4.5.10






Mariano tamborileaba con sus dedos sobre una botella vacía de agua mineral, esperando a que llegara Emanuel. Todavía no lo conocía, pero sabía que trabajaba con nosotros y que había ayudado en la investigación de Espinoza. Ramona, Pablo y yo estábamos sentados en el sillón; y junto a la computadora de Mariano había una mujer de unos treinta años, Natalia. Tenía el pelo lacio y brillante, de color caoba, largo hasta la cintura.
—¿Podés pararla con la botellita? —se alteró Ramona.
Mariano la miró con un gesto de desconcierto. Le dedicó una sonrisa y apoyó la botella sobre la mesa de madera, alejándola de sus manos. El silencio no duró más de un minuto, porque enseguida comenzó a golpear uno a uno sus dedos sobre el roble perfectamente barnizado.

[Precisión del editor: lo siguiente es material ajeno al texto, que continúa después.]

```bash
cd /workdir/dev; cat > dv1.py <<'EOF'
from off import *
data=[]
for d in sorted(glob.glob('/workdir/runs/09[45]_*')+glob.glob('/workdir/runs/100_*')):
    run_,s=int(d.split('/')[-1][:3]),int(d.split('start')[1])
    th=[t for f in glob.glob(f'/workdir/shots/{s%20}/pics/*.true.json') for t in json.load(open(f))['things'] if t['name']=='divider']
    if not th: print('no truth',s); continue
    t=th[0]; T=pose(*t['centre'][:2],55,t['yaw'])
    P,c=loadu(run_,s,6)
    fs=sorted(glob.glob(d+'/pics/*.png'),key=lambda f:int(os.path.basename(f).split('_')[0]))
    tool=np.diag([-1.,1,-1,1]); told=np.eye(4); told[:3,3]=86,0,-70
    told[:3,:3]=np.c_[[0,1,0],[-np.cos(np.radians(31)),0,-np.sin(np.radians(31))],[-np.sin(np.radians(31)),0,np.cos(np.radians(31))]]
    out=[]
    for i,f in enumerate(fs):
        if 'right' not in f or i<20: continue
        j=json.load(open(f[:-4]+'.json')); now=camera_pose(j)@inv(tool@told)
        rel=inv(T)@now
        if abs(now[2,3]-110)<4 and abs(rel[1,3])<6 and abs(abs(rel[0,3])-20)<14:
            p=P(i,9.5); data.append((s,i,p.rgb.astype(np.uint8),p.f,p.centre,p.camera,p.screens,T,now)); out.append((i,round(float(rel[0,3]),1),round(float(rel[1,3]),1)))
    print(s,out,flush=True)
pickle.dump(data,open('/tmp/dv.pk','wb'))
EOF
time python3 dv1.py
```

—No puedo creerlo —se quejó la otra, poniéndose de pie rápidamente.
La puerta de entrada se abrió. Un hombre alto y delgado, con el pelo rubio enmarañado, se acercó a paso ágil.
—Al fin —comentó Natalia—. Vamos al grano, estoy impaciente —agregó, buscando el archivo en la pantalla.
—No sos la única —se burló Pablo, y luego nadie dijo nada más, porque de los parlantes emergió la voz de Espinoza, casi como un fantasma.
—Acaba de nacer. Todos los análisis salieron perfectamente.
—Bien —respondió una voz suave y dulce; la voz de una mujer—. Preparen todo para esta noche, entonces. A las diez Alberto va a estar esperando en la puerta.
—Mónica ya tiene todo listo, solamente falta declarar su muerte.
—Muy bien. Procedan cuanto antes.
—Perfecto.
—Llamame ante cualquier circunstancia.
—Por supuesto —fue lo último que se oyó de Espinoza. Luego, vacío.
Nadie dijo nada. Nos quedamos en silencio, mirándonos. Nos mirábamos fijamente, como intentando descifrar en los ojos del otro las palabras exactas para decir en ese momento.
Mariano tenía los ojos bañados en lágrimas. Era la primera vez que oía la voz de una de las personas a las que había buscado durante casi tres décadas.
Pablo y Emanuel estaban serios, como siempre los había visto, pero en sus rostros podía distinguirse un dejo de angustia fuera de lo común.
Natalia se había quedado mirando la pantalla de la computadora, y su mano descansaba sobre el mouse.
Ramona fue la primera en hablar, tras lanzar un profundo suspiro.
—Bueno, conocemos una nueva voz —susurró, e hizo una pausa—. ¿Y ahora?